Test Done During Pregnancy
One of the questions your OB may ask you is if you want an amniocentesis and/or CVS (chorionic villus sampling) test done--these two are the most common ones asked by your OB. What are they? They are tests done to see if your child has an extra chromosome (such as Down Syndrome--there are three forms of Down Syndrome).
Amniocentesis: a test used to determine if the child has Down syndrome, Sickle cell disease, Cystic fibrosis, Muscular dystrophy, Tay-Sachs and similar diseases, and certain neural tube defects such as spina bifida and anencephaly.
Slight risk of miscarriage involved but less than 1%.
CVS: A test used to determine if the child has a birth defect or genetic disease such as : Down Syndrome, Sickle Cell, cystic fibrosis, or other birth defects/genetic diseases. (However, I dislike both terminologies).

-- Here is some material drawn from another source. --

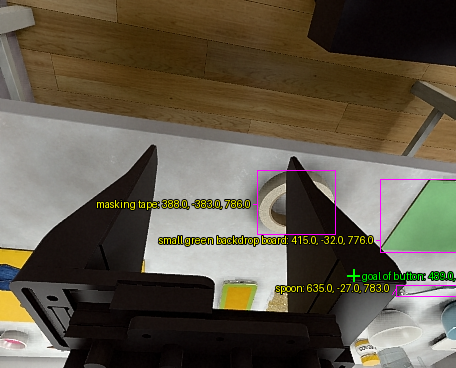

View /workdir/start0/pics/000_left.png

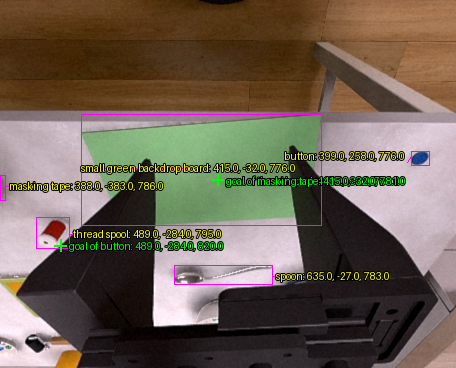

How it is constructed: Small cell samples are taken from the placenta.
This test carries a higher risk for miscarriage than the amnio test does.
We were asked this question. I have a step-daughter who has Down Syndrome. My hubby has 2-3 cousins with Down Syndrome as well (all brothers and sisters). I have a cousin with Williamson's Disease (much like Downs), a little sister who is mentally challenged (due to the umbilical chord being wrapped around her throat, causing lack of oxygen), and a great cousin with Autism. ADD and ADHD also run in my family but the tests cannot determine Autism or ADD/ADHD.
Did I have this test done? No? Why did I refuse?
The doctor asked me several times if I wanted the test, but I declined. Even with the slight chance of miscarriage, it wasn't a risk I felt comfortable taking. This is in no way trying to persuade mothers to do as I did. I have loved ones who are mentally challenged, and it doesn't bother me. If my child ended up with Downs, I would love my child the same. I also didn't want to spend my entire pregnancy worried (if I did find out they had a genetic illness) about my child, thus stressing out--as if I weren't already stressed enough.
My son was born with a narrow heart valve near his aorta. It connects the pulmonary valve and the pulmonary artery. Right now, it is not a major concern. It is just being monitored. It caused a lot of fatigue when he was a few months younger, thus placing him behind on a lot of motor skills--to which he is catching up rather quickly. Praise God. He also has webbed fingers. Two fingers on each of his hand are fused together. he cannot separate them but has mobility with both. He will be having surgery on his hands soon.
We weren't aware of these conditions until after birth. Do I regret not doing the tests? Not at all. My little boy is here. He is perfect, and I wouldn't change anything about him nor would I my daughter.
If you feel you need to get the test done, than go with your instincts.